The single most expensive TV show of all time

Studios regularly spending hundreds of millions of dollars on a movie was a ludicrous prospect 30 years ago, but things have advanced so rapidly and become so expensive that investing such vast sums has long since become the norm, and that even applies to TV now, too.

A combination of the prestige TV era and the unstoppable rise of streaming has seen the various studios, networks, and platforms whip out the chequebook in an effort to secure the hottest new properties, which in turn has seen production costs skyrocket.

Compared to the raft of Marvel Cinematic Universe shows that have cost upwards of $200million for the sake of airing exclusively on Disney Plus, Game of Thrones setting HBO back a princely $15m per episode is quaint by comparison. Even at that, they’ve got nothing on the most expensive series of all time.

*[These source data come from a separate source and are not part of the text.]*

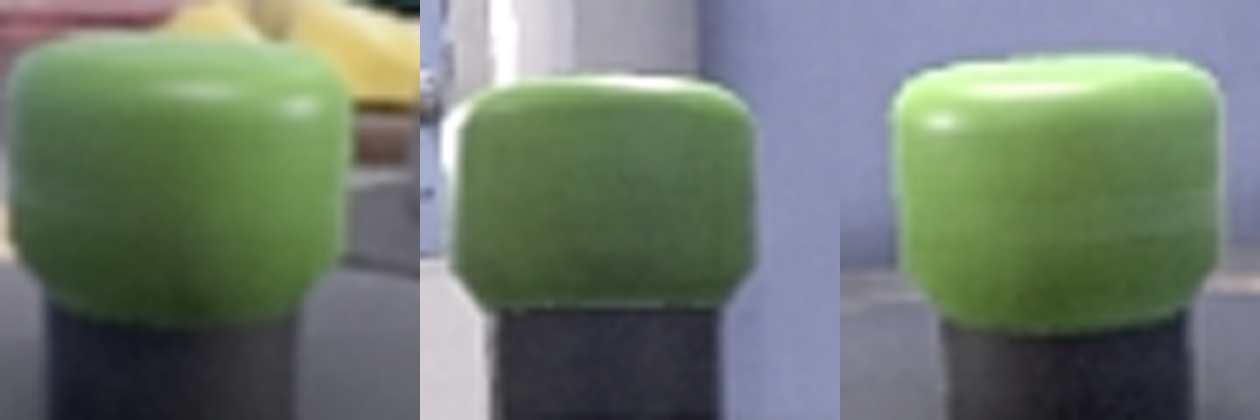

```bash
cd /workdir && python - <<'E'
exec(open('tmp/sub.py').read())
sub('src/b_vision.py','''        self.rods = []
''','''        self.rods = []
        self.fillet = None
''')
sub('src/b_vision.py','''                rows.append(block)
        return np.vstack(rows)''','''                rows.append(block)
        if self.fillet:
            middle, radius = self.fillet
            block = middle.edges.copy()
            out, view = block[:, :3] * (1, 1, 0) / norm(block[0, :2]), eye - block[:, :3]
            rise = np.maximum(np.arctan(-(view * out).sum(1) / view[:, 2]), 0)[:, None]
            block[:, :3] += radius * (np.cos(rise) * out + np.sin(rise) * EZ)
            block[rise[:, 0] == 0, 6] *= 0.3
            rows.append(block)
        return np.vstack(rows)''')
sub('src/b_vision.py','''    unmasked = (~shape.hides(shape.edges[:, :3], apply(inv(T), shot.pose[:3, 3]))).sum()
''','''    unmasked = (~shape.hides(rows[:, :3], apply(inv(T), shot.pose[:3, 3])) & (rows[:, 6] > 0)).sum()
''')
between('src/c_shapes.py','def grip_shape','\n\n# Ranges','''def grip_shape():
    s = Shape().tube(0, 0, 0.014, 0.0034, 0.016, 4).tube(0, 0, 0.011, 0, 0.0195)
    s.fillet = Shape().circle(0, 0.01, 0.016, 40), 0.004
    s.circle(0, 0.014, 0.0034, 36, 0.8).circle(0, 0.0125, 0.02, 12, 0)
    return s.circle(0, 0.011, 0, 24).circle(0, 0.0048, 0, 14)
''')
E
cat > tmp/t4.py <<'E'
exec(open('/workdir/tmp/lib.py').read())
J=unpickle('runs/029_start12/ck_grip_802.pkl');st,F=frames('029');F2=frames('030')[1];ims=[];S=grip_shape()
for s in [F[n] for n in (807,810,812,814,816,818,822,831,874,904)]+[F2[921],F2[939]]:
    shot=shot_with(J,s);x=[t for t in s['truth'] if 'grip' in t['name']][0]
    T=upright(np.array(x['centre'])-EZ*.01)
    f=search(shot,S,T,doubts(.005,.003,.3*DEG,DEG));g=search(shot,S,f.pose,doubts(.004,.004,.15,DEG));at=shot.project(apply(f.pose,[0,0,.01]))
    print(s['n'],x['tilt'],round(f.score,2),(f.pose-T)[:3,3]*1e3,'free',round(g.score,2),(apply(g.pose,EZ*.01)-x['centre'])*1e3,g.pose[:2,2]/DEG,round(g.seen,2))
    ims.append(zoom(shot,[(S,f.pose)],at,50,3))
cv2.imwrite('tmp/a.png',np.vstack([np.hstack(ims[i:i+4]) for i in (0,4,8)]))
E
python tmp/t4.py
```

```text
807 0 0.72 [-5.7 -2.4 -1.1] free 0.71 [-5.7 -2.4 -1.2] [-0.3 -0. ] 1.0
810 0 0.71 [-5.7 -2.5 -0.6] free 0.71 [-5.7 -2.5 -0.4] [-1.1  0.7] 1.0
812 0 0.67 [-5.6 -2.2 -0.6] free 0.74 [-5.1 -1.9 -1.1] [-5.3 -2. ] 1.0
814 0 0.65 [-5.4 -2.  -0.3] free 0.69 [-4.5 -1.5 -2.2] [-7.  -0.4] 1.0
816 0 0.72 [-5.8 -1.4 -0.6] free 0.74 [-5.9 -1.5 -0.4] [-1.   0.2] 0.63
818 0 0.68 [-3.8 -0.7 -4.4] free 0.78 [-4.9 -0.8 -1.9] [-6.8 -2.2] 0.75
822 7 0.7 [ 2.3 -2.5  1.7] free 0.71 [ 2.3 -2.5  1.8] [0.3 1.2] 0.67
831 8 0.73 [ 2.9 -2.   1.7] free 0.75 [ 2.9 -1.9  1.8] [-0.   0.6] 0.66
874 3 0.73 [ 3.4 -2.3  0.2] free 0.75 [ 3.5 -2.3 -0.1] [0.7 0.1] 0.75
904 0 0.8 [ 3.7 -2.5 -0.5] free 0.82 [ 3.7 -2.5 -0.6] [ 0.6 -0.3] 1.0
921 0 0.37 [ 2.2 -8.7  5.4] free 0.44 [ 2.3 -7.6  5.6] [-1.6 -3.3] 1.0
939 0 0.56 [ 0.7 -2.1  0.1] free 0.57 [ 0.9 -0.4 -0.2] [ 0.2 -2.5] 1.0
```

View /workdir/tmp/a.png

Even though it was proven quite clear by The Hobbit that not even Peter Jackson could replicate the success of The Lord of the Rings trilogy, the rights to the disparate elements of J.R.R. Tolkien’s mythology being scattered to the four winds encouraged the development of a standalone adaptation, with Amazon Studios leading the charge.

The end result was The Lord of the Rings: The Rings of Power, a perfectly adequate and fitfully thrilling episodic fantasy that was hardly reflective of the exorbitant cost. Amazon committed to a multi-season order in a deal that could set it back anywhere up to a billion dollars in the long run, with the first eight-episode run racking up an estimated $450m tab.

That only covers the production budget itself, too, which means the initial $250m Amazon splurged to secure the rights in the first place isn’t even included in that figure. The Rings of Power hardly captured the zeitgeist in the same way Jackson’s seminal trio of feature films did, not that the top brass were willing to admit as much.

Amazon Studios chief Jennifer Salke told Variety the studio was “building infrastructure for five seasons”, meaning “we were always going to spend what we needed to spend to get it right”. Despite being lauded as Prime Video’s most-watched original series ever, data uncovered by The Hollywood Reporter revealed that only 37% of viewers in the United States and 45% of subscribers located internationally watched the whole thing from start to finish.

Salke maintains that it was “all money really well spent”, but at an average cost of $58m per episode, it remains to be seen if The Rings of Power will justify it in the long run. The second season will be a true barometer of its prospects, but with the cast and majority of integral crew members already signed to contracts and many of the sets having been built previously, it could at least come in a fraction cheaper.